Story by
Johnny McCord
Tags /
- Business
- Pricing
- Supply Chain
When I founded Loadsure, one of my goals was for the business to establish itself as best-in-class at pricing. Today, dynamic pricing is a key part of our offering, as well as a major differentiator between Loadsure’s innovative solution and the cargo insurance offered by the more traditional players in the industry. But why, at a time where risks are more diverse and variable than ever, are so many insurers still relying on outdated pricing models?
In a recent survey of specialty and commercial insurers across the US and UK, less than 20% of respondents described their pricing processes as “data driven”. Given the direct line from pricing to profit and loss, this statistic is surprising. Insurance has always been slow to evolve, be it in adopting new technologies or optimising processes, but when it comes to pricing, the reluctance to stray from conventional market practice is bad for business.
So, what are the limitations of traditional pricing models?
In simple terms, traditional pricing models rely on a non-standardised data set. This data is only up-to-date at the very moment it’s captured, resulting in a lag that inevitably distorts risk profiles. Additionally, this model relies on data collected from the assureds in proposal forms — and while insurance providers add their own questions, they can’t anticipate unknown risk factors, so the data delivered in these forms is finite.
While periodic repricing exercises do somewhat improve data accuracy, insurers are still only made aware of changes in the market once they’re visibly reflected in the data, so they’re always playing catch up. Predictably, using this model leads to mispriced policies, which isolate the portion of the market that can’t afford those products. Now there’s a smarter option available, these businesses usually turn to competitors using lead metrics to accurately calculate the risk, via dynamic pricing models like ours.
On top of eroding profits, traditional pricing models are virtually unscalable. They require manual data collection, and they’re so time consuming that insurance providers often set a minimum scale to ensure the work is financially worthwhile. In the context of cargo insurance, that could mean being unable to serve SMBs in the freight community with coverage needs that don’t meet this threshold.
Yet, upgrading your pricing model is far more complex than simply “implementing a new approach.”
One of the key mistakes businesses make when upgrading their pricing model is forgetting the importance of data maturity. It’s impossible to arrive at accurate, data-driven pricing overnight; instead, there’s a journey to the successful implementation of a new solution.
When Loadsure went to market, we had analysed historical data using that traditional reactive approach, but we took our basic-level data and put it through various development initiatives to make it more purposeful. Eventually, we were able to move onto systematic-level data, with advanced integrations and real-time processing. Only after taking these steps could we consider bringing in machine learning models which can actually expand the capability of our data. Today, we have sophisticated analytics and alerts in place that facilitate our now hyper-accurate pricing model.
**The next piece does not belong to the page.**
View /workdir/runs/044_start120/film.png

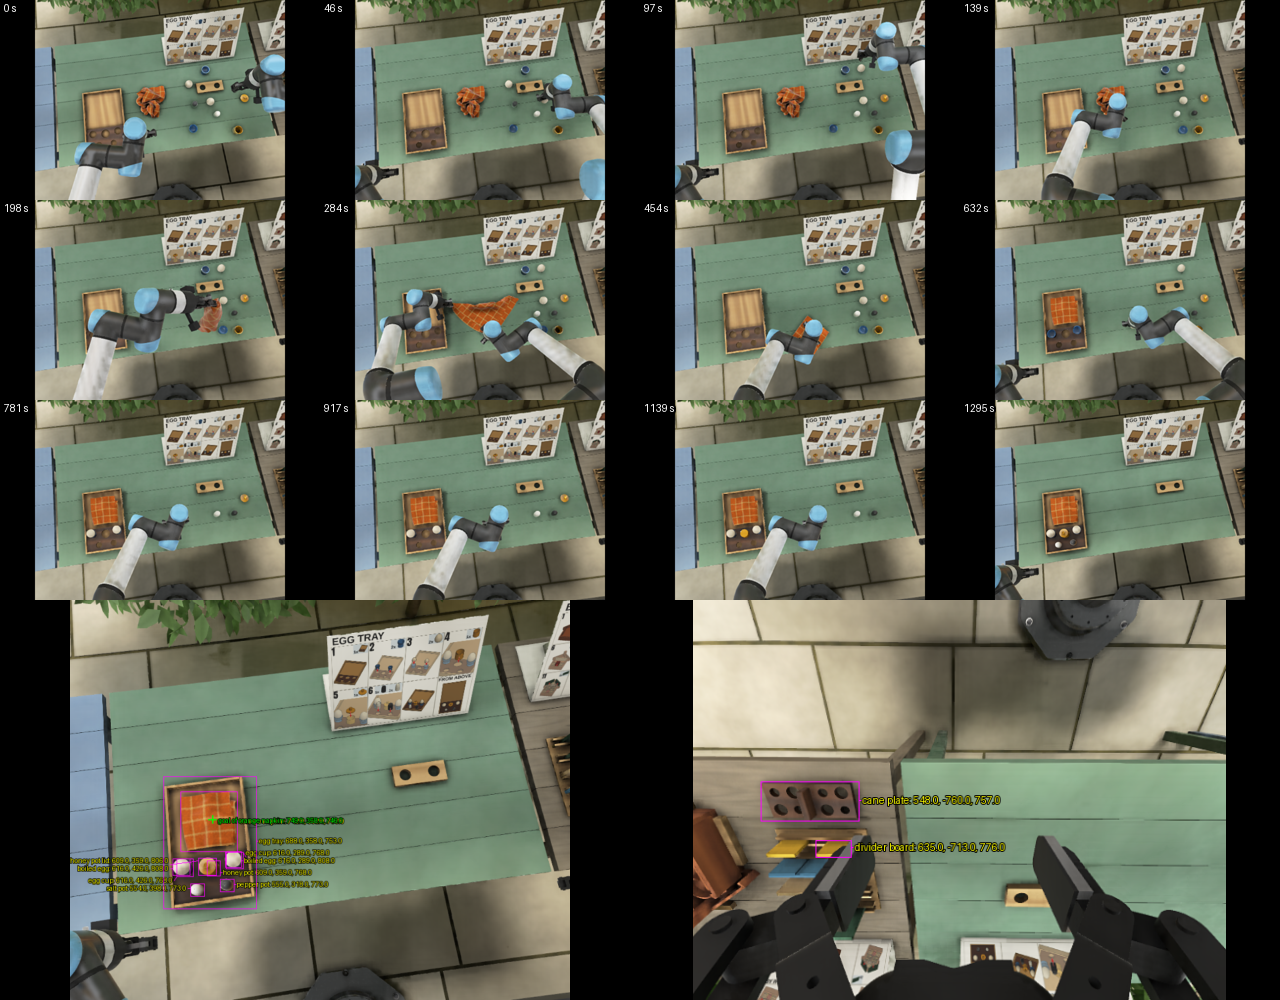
For insurance providers, every step in this journey is crucial. You can’t implement an untested model and expect instant results — you’ve got to start where the data is today, and move through each stage of the data maturity lifecycle.
Loadsure takes data-driven pricing one step further, using AI and machine learning to deliver proactive risk management.
With high-resolution data, we have access to the granular details of an insurance risk, whether it be direct characteristics or secondary factors that might influence the behaviour of a risk under certain conditions. This level of data maturity, alongside the adoption of AI and machine learning, is what enables us to smooth out the normal peaks and troughs in market cycles.
In short, our dynamic pricing model equips us to deliver consistently priced cargo insurance policies which assureds can reliably afford, eliminating the chances of huge unforeseen losses triggered by specific events, like natural catastrophes.
Yet what really sets Loadsure apart is how we’re harnessing the potential of this technology to deliver proactive risk management. We’re prioritising collaboration around data, building partnerships with groundbreaking companies like WeatherOptics (a weather risk and climate intelligence platform) who can provide actionable insights on specific risk factors.
This is a key pillar in offering Holistic Freight Protection.
Insights like this not only allow us to underwrite with an unprecedented level of granularity, but also help our assureds to reduce the likelihood of a loss in the first place. For instance, they might implement specific cautionary storage measures in a high flood risk area, or alter shipping routes to avoid supply chain disruption. The reduction of loss events is hugely positive for both assureds and insurance providers: disruption to business decreases, there are fewer claims filed and, as a result, lower insurance premiums.
Ultimately, technologies like AI and ML are optimising pricing beyond recognition. When successfully adopted, they allow insurance providers to move from a slow, reactive model to a proactive, accurate one, reducing labour-intensive pricing processes and opening up new streams of revenue amidst the assureds.
Leveraging rich data, AI and automation is a foundational tenet of our offering, and it’s through this technology that we’ve been able to develop a whole catalogue of revolutionary cargo insurance products.